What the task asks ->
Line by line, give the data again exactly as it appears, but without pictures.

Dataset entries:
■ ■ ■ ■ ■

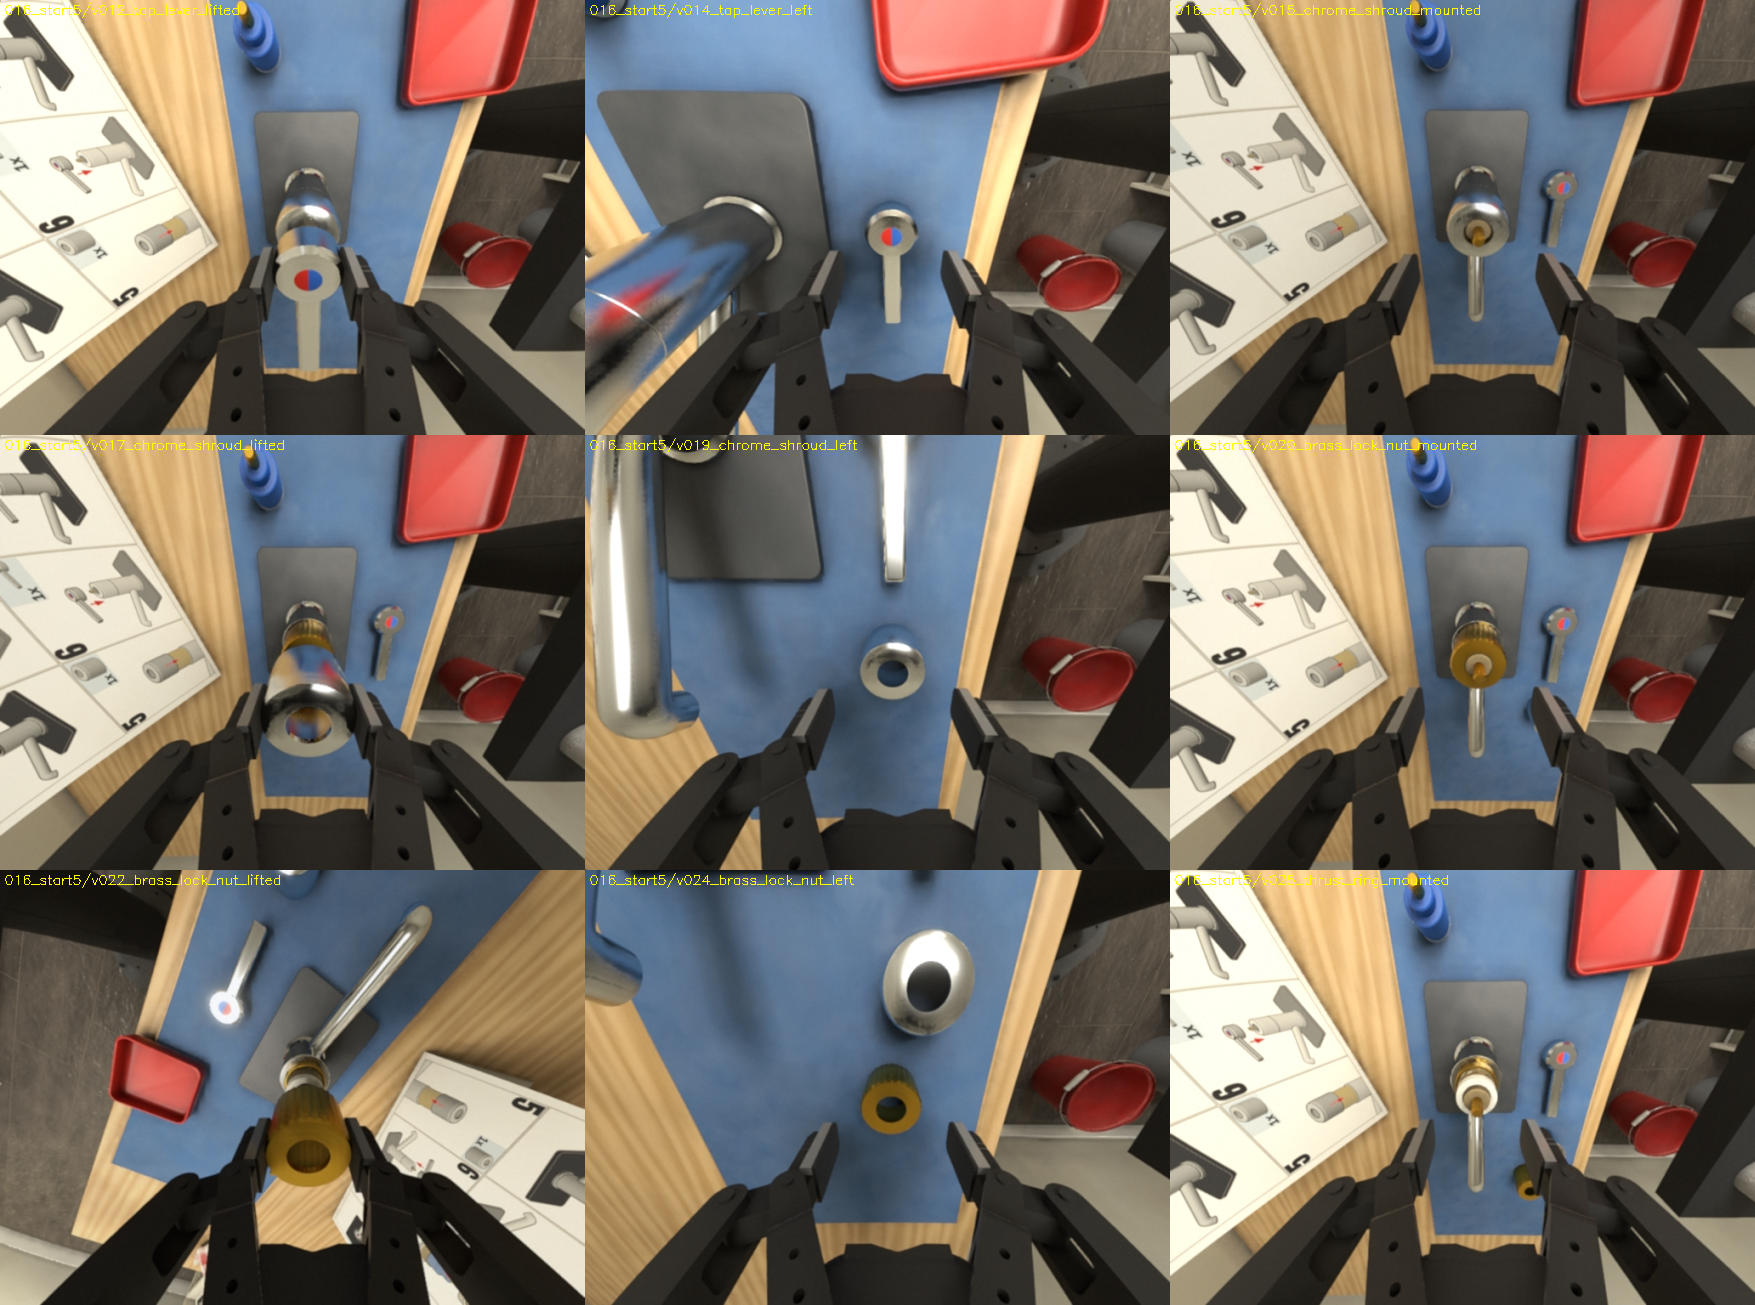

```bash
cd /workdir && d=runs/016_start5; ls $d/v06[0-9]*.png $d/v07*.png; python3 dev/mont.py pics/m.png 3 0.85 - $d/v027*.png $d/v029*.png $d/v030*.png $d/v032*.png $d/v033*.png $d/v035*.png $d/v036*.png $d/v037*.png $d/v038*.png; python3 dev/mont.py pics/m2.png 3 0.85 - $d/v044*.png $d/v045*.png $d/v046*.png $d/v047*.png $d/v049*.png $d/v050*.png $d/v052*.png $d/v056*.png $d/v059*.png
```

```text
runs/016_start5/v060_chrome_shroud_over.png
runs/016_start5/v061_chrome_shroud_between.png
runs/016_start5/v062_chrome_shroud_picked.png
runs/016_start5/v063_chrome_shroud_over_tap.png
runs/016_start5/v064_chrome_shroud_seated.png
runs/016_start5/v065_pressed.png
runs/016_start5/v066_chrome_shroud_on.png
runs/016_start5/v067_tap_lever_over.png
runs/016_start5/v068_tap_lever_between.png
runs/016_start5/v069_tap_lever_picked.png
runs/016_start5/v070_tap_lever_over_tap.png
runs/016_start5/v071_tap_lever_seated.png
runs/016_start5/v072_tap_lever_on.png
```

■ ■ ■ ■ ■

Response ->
```bash
cd /workdir && d=runs/016_start5; ls $d/v06[0-9]*.png $d/v07*.png; python3 dev/mont.py pics/m.png 3 0.85 - $d/v027*.png $d/v029*.png $d/v030*.png $d/v032*.png $d/v033*.png $d/v035*.png $d/v036*.png $d/v037*.png $d/v038*.png; python3 dev/mont.py pics/m2.png 3 0.85 - $d/v044*.png $d/v045*.png $d/v046*.png $d/v047*.png $d/v049*.png $d/v050*.png $d/v052*.png $d/v056*.png $d/v059*.png
```

```text
runs/016_start5/v060_chrome_shroud_over.png
runs/016_start5/v061_chrome_shroud_between.png
runs/016_start5/v062_chrome_shroud_picked.png
runs/016_start5/v063_chrome_shroud_over_tap.png
runs/016_start5/v064_chrome_shroud_seated.png
runs/016_start5/v065_pressed.png
runs/016_start5/v066_chrome_shroud_on.png
runs/016_start5/v067_tap_lever_over.png
runs/016_start5/v068_tap_lever_between.png
runs/016_start5/v069_tap_lever_picked.png
runs/016_start5/v070_tap_lever_over_tap.png
runs/016_start5/v071_tap_lever_seated.png
runs/016_start5/v072_tap_lever_on.png
```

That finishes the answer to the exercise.